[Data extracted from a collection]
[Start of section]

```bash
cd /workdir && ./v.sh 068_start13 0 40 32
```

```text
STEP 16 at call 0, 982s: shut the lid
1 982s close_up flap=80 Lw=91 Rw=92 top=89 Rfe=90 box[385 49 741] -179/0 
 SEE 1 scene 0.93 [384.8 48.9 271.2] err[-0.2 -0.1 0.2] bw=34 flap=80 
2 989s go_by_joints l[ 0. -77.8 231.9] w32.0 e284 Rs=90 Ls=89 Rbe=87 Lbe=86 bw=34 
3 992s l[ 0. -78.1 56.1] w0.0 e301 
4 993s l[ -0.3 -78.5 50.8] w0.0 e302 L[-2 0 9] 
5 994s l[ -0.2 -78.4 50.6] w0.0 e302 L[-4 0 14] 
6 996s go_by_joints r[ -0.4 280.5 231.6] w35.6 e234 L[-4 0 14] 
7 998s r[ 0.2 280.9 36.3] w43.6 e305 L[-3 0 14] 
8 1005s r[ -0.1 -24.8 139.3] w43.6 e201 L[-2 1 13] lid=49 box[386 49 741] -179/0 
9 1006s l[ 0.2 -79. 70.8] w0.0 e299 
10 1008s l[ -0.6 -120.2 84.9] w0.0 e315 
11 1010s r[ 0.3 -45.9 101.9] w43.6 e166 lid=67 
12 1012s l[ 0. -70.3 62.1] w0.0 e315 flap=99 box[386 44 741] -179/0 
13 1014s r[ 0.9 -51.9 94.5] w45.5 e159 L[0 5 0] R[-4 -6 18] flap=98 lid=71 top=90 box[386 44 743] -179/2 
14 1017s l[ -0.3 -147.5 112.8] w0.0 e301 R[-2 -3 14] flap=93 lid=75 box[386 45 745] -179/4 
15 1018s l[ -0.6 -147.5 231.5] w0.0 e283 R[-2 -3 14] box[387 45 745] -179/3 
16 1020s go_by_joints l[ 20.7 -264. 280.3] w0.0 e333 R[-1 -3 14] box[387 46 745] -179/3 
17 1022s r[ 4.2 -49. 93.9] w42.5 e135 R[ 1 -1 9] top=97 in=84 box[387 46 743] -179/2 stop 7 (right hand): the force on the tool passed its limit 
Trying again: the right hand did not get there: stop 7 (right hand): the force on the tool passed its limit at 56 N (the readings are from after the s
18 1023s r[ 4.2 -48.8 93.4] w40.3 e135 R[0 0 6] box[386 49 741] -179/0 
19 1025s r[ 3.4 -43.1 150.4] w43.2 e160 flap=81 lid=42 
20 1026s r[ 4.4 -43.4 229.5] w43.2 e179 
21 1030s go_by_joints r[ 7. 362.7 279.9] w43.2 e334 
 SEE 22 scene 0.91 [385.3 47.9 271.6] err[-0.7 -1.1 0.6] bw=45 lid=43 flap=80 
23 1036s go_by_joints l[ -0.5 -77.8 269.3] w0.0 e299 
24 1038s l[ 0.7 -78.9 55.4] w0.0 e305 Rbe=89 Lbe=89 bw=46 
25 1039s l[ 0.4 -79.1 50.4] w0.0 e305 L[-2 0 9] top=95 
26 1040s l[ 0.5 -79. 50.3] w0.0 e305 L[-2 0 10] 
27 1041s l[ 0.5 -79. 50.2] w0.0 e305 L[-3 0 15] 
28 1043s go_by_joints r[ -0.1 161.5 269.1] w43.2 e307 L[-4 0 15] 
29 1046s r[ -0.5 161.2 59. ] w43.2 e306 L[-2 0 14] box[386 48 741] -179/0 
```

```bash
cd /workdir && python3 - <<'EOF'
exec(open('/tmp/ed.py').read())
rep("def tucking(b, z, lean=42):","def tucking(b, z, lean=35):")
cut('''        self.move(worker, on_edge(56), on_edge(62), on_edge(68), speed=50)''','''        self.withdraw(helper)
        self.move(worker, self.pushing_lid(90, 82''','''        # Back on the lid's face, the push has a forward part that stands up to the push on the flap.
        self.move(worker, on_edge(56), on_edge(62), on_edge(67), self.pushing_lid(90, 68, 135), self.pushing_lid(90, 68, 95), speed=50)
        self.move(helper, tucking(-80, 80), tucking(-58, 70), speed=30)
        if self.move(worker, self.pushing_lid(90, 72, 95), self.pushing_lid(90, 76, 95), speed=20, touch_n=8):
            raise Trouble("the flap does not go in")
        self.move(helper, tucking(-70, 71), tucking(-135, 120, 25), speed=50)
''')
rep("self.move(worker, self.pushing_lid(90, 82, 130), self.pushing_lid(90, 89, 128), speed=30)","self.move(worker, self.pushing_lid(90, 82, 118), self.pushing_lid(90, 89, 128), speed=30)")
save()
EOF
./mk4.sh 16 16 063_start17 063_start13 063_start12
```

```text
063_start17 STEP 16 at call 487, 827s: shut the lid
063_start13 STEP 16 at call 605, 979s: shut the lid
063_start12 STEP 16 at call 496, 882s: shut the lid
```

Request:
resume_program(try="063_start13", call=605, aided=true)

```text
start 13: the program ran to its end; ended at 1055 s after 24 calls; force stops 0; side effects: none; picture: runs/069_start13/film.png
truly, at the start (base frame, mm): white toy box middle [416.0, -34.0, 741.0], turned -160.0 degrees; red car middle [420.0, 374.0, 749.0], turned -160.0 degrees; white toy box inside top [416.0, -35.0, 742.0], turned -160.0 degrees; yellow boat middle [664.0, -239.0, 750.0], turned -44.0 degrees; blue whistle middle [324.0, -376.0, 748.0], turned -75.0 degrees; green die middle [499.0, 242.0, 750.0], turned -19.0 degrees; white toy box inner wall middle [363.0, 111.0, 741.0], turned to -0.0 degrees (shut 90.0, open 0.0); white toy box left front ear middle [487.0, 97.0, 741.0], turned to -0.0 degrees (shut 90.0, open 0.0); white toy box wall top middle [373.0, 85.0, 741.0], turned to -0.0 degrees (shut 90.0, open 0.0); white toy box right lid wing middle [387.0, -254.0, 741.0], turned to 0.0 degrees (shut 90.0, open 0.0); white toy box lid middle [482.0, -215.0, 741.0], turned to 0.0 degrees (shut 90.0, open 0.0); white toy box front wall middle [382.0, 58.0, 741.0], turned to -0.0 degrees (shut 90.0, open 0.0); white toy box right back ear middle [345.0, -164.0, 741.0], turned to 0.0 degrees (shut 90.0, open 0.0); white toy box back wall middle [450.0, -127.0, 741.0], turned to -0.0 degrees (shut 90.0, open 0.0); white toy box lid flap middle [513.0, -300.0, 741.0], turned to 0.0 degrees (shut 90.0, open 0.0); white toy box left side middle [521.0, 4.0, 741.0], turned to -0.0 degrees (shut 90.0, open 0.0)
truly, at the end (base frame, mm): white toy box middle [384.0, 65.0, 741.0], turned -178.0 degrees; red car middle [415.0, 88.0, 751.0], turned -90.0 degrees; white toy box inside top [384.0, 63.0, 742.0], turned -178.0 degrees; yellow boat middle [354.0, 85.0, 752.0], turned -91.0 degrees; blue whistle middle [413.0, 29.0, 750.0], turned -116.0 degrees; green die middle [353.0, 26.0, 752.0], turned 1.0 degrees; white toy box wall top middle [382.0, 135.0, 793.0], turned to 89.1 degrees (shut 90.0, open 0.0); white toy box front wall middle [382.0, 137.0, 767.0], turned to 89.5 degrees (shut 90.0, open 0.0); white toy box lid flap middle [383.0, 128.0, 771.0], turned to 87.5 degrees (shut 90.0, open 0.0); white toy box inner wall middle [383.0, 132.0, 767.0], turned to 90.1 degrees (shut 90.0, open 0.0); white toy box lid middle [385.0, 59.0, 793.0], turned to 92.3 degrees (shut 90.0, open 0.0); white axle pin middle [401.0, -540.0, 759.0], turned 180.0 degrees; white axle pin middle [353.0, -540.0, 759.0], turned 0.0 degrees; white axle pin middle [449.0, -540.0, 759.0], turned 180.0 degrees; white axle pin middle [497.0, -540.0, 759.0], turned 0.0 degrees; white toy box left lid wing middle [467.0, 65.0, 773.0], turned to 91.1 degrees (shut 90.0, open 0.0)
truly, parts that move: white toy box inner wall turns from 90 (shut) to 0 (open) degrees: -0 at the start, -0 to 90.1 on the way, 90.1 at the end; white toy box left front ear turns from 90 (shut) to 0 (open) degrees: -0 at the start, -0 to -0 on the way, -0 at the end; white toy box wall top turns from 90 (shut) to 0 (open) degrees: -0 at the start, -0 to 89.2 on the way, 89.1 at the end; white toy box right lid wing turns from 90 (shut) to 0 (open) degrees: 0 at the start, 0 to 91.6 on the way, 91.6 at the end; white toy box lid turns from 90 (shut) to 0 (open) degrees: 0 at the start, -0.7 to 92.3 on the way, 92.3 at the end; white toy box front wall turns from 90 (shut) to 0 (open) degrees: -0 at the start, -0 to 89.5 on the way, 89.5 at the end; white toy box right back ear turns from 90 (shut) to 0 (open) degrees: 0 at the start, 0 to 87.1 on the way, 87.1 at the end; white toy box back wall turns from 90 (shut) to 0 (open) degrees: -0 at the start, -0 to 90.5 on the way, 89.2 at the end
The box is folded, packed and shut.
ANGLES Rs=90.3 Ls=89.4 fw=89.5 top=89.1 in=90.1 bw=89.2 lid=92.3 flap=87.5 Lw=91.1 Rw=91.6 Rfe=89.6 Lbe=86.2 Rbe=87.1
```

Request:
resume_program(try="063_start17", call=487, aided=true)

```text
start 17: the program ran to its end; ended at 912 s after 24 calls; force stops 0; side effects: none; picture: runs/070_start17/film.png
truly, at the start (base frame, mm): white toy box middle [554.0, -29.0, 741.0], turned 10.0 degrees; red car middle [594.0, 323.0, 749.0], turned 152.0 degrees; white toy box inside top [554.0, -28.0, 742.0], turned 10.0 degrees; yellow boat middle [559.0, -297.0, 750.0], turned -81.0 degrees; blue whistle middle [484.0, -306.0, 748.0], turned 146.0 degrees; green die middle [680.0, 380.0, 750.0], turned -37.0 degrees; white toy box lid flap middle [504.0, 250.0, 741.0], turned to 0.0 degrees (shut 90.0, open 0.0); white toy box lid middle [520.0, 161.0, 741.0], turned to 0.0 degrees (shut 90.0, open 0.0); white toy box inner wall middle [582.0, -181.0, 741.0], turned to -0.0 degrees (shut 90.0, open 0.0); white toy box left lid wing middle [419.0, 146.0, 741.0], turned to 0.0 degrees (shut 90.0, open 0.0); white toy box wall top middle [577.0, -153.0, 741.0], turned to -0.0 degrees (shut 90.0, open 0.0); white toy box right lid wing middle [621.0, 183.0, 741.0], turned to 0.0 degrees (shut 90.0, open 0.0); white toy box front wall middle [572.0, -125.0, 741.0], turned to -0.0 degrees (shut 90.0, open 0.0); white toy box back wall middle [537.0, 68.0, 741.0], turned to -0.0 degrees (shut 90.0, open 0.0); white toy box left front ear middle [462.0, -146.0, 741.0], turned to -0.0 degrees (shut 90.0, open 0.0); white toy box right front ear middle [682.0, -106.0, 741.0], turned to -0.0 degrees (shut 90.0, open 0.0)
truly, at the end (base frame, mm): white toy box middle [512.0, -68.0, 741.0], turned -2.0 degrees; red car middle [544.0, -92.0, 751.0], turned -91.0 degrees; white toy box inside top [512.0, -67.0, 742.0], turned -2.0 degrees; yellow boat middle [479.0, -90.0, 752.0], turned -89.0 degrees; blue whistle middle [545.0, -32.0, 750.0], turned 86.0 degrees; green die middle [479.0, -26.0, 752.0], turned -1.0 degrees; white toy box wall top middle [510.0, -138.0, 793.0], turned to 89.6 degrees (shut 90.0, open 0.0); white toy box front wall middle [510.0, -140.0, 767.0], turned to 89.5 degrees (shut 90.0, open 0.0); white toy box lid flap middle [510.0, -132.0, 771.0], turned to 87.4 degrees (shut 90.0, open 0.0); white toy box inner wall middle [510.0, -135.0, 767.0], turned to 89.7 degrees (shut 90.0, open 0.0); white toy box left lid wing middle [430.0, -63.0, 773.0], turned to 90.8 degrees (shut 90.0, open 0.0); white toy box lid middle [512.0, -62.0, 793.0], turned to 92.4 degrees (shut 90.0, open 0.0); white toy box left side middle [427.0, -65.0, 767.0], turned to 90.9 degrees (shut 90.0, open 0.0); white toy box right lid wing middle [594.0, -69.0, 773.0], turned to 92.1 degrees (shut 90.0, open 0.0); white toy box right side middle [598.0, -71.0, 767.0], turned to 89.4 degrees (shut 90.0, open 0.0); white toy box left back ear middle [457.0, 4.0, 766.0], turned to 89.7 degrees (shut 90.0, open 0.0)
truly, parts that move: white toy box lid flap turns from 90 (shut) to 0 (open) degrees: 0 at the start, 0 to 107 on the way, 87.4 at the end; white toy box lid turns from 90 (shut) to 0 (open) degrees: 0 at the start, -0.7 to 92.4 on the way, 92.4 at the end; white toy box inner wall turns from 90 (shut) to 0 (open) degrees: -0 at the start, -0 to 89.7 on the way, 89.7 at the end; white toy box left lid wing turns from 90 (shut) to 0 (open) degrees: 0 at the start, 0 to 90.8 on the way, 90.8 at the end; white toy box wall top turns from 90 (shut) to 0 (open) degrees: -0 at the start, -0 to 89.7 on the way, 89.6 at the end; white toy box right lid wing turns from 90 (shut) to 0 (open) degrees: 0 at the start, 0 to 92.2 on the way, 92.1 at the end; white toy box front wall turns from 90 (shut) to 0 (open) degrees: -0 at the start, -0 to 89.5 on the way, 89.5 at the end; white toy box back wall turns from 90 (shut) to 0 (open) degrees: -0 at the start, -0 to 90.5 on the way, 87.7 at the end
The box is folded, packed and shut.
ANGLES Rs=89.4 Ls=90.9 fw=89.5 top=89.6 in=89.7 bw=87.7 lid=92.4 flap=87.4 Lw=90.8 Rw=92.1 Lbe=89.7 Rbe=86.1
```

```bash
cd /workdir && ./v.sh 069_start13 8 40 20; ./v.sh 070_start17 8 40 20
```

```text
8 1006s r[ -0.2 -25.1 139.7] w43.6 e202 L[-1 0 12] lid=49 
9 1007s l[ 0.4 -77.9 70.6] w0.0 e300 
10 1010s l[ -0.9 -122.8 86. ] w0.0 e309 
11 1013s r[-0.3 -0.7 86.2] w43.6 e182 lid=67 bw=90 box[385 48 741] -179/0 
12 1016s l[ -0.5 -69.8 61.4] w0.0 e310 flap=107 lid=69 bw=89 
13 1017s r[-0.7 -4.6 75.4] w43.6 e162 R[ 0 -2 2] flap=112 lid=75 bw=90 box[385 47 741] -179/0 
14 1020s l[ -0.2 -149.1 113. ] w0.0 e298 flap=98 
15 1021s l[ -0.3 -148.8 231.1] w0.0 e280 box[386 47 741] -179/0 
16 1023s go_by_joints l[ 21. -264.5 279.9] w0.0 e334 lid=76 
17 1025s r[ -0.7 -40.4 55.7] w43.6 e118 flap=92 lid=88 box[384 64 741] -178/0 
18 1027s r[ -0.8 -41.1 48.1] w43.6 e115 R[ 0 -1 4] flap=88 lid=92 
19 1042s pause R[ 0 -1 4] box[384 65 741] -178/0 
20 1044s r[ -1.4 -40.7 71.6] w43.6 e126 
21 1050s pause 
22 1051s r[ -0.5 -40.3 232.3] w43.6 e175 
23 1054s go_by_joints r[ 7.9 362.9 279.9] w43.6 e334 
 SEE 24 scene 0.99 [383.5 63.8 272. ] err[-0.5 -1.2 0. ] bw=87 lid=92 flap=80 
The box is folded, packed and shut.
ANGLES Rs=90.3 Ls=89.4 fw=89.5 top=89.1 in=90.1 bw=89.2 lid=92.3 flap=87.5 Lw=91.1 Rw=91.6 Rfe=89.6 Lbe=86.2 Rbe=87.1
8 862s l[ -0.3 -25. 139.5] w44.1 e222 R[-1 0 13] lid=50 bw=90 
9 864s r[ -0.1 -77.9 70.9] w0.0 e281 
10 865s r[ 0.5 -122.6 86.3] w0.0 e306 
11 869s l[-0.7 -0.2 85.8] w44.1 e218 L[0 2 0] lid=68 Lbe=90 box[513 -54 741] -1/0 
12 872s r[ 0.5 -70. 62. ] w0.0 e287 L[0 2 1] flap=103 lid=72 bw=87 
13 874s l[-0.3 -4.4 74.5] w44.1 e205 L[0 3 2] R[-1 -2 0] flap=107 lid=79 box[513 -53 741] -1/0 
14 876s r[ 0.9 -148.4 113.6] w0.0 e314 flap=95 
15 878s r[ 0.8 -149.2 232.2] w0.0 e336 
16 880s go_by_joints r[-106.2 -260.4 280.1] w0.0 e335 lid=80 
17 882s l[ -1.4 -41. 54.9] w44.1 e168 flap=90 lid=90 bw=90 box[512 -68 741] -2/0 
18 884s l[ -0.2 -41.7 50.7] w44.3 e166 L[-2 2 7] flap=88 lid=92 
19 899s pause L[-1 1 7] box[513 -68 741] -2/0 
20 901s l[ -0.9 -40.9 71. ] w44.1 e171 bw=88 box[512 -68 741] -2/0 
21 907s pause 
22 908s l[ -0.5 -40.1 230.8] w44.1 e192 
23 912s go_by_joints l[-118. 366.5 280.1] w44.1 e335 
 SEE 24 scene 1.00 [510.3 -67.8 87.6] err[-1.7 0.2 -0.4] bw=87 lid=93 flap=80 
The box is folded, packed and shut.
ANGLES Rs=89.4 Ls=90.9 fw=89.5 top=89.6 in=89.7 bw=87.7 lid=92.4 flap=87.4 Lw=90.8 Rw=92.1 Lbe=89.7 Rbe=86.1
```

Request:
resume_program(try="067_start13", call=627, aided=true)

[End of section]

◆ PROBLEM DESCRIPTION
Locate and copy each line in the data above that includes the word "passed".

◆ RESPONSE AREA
17 1022s r[ 4.2 -49. 93.9] w42.5 e135 R[ 1 -1 9] top=97 in=84 box[387 46 743] -179/2 stop 7 (right hand): the force on the tool passed its limit 
Trying again: the right hand did not get there: stop 7 (right hand): the force on the tool passed its limit at 56 N (the readings are from after the s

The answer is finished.